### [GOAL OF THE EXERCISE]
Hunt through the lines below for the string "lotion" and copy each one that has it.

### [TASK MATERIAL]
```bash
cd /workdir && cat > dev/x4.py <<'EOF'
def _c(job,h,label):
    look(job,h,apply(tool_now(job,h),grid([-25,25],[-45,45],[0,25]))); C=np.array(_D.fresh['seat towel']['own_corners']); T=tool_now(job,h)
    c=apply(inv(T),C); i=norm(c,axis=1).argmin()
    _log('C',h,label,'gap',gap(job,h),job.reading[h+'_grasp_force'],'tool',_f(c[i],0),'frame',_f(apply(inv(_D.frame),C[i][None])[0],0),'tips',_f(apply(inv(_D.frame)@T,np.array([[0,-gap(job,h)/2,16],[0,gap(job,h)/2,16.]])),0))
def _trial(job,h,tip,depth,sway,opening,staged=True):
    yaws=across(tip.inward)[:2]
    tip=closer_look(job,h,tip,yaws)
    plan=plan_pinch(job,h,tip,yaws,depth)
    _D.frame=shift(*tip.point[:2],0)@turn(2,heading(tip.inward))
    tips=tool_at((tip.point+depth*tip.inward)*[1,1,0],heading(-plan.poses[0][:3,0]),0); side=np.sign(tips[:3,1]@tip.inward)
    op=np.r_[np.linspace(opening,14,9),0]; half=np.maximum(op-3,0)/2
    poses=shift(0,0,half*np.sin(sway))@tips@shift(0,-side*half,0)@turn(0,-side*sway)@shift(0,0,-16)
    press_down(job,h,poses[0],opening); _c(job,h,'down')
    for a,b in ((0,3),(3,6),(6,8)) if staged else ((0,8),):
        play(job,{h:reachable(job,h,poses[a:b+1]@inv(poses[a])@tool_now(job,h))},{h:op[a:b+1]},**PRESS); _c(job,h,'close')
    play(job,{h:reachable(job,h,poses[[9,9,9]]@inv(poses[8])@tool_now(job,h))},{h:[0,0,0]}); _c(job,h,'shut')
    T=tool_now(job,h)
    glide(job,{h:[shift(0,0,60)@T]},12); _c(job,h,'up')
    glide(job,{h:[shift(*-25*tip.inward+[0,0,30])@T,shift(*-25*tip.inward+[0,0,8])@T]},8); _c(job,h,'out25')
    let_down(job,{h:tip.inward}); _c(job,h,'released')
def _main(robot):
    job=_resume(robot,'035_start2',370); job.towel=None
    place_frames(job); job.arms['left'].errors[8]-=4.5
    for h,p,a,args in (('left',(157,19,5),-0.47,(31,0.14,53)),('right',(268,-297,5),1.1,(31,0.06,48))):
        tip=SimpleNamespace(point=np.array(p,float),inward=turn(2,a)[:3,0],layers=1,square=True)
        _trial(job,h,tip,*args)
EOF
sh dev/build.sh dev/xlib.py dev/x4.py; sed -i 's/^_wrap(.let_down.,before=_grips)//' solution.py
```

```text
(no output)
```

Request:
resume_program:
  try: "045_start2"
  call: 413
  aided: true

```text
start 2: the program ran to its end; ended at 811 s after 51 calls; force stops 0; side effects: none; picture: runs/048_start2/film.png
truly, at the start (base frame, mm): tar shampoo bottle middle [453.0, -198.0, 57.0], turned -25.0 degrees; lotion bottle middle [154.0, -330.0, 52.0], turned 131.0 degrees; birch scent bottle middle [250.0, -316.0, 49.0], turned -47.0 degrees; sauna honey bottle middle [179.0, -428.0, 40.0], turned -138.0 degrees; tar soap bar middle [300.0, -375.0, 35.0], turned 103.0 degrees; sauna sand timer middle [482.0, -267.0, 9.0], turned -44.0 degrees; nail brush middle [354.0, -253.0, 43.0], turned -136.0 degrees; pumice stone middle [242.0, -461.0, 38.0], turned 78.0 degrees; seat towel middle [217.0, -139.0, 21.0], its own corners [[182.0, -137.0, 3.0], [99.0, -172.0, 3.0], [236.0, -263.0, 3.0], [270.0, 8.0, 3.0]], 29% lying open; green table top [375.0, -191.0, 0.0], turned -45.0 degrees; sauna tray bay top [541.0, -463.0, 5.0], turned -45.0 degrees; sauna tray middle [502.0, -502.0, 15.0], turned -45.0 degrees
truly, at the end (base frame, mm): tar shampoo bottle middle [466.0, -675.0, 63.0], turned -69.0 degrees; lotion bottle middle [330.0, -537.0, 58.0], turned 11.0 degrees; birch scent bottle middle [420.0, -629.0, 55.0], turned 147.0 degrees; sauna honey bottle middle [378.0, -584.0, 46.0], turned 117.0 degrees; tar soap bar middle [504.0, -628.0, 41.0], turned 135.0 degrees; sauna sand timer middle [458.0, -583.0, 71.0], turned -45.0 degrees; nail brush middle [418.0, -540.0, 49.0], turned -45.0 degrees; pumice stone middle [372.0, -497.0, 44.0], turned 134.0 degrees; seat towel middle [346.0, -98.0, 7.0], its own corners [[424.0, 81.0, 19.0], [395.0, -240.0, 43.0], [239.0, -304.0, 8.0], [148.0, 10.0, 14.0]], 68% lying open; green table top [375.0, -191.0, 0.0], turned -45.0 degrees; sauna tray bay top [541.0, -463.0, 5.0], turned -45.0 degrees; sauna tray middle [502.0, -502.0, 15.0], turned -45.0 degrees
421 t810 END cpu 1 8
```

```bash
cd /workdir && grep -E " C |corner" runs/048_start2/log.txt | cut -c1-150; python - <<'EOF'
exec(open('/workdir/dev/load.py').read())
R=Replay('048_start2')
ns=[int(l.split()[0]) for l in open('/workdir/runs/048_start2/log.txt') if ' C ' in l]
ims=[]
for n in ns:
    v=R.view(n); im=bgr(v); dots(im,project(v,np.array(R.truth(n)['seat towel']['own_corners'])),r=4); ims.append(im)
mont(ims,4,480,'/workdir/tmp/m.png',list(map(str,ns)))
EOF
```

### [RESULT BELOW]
truly, at the start (base frame, mm): tar shampoo bottle middle [453.0, -198.0, 57.0], turned -25.0 degrees; lotion bottle middle [154.0, -330.0, 52.0], turned 131.0 degrees; birch scent bottle middle [250.0, -316.0, 49.0], turned -47.0 degrees; sauna honey bottle middle [179.0, -428.0, 40.0], turned -138.0 degrees; tar soap bar middle [300.0, -375.0, 35.0], turned 103.0 degrees; sauna sand timer middle [482.0, -267.0, 9.0], turned -44.0 degrees; nail brush middle [354.0, -253.0, 43.0], turned -136.0 degrees; pumice stone middle [242.0, -461.0, 38.0], turned 78.0 degrees; seat towel middle [217.0, -139.0, 21.0], its own corners [[182.0, -137.0, 3.0], [99.0, -172.0, 3.0], [236.0, -263.0, 3.0], [270.0, 8.0, 3.0]], 29% lying open; green table top [375.0, -191.0, 0.0], turned -45.0 degrees; sauna tray bay top [541.0, -463.0, 5.0], turned -45.0 degrees; sauna tray middle [502.0, -502.0, 15.0], turned -45.0 degrees
truly, at the end (base frame, mm): tar shampoo bottle middle [466.0, -675.0, 63.0], turned -69.0 degrees; lotion bottle middle [330.0, -537.0, 58.0], turned 11.0 degrees; birch scent bottle middle [420.0, -629.0, 55.0], turned 147.0 degrees; sauna honey bottle middle [378.0, -584.0, 46.0], turned 117.0 degrees; tar soap bar middle [504.0, -628.0, 41.0], turned 135.0 degrees; sauna sand timer middle [458.0, -583.0, 71.0], turned -45.0 degrees; nail brush middle [418.0, -540.0, 49.0], turned -45.0 degrees; pumice stone middle [372.0, -497.0, 44.0], turned 134.0 degrees; seat towel middle [346.0, -98.0, 7.0], its own corners [[424.0, 81.0, 19.0], [395.0, -240.0, 43.0], [239.0, -304.0, 8.0], [148.0, 10.0, 14.0]], 68% lying open; green table top [375.0, -191.0, 0.0], turned -45.0 degrees; sauna tray bay top [541.0, -463.0, 5.0], turned -45.0 degrees; sauna tray middle [502.0, -502.0, 15.0], turned -45.0 degrees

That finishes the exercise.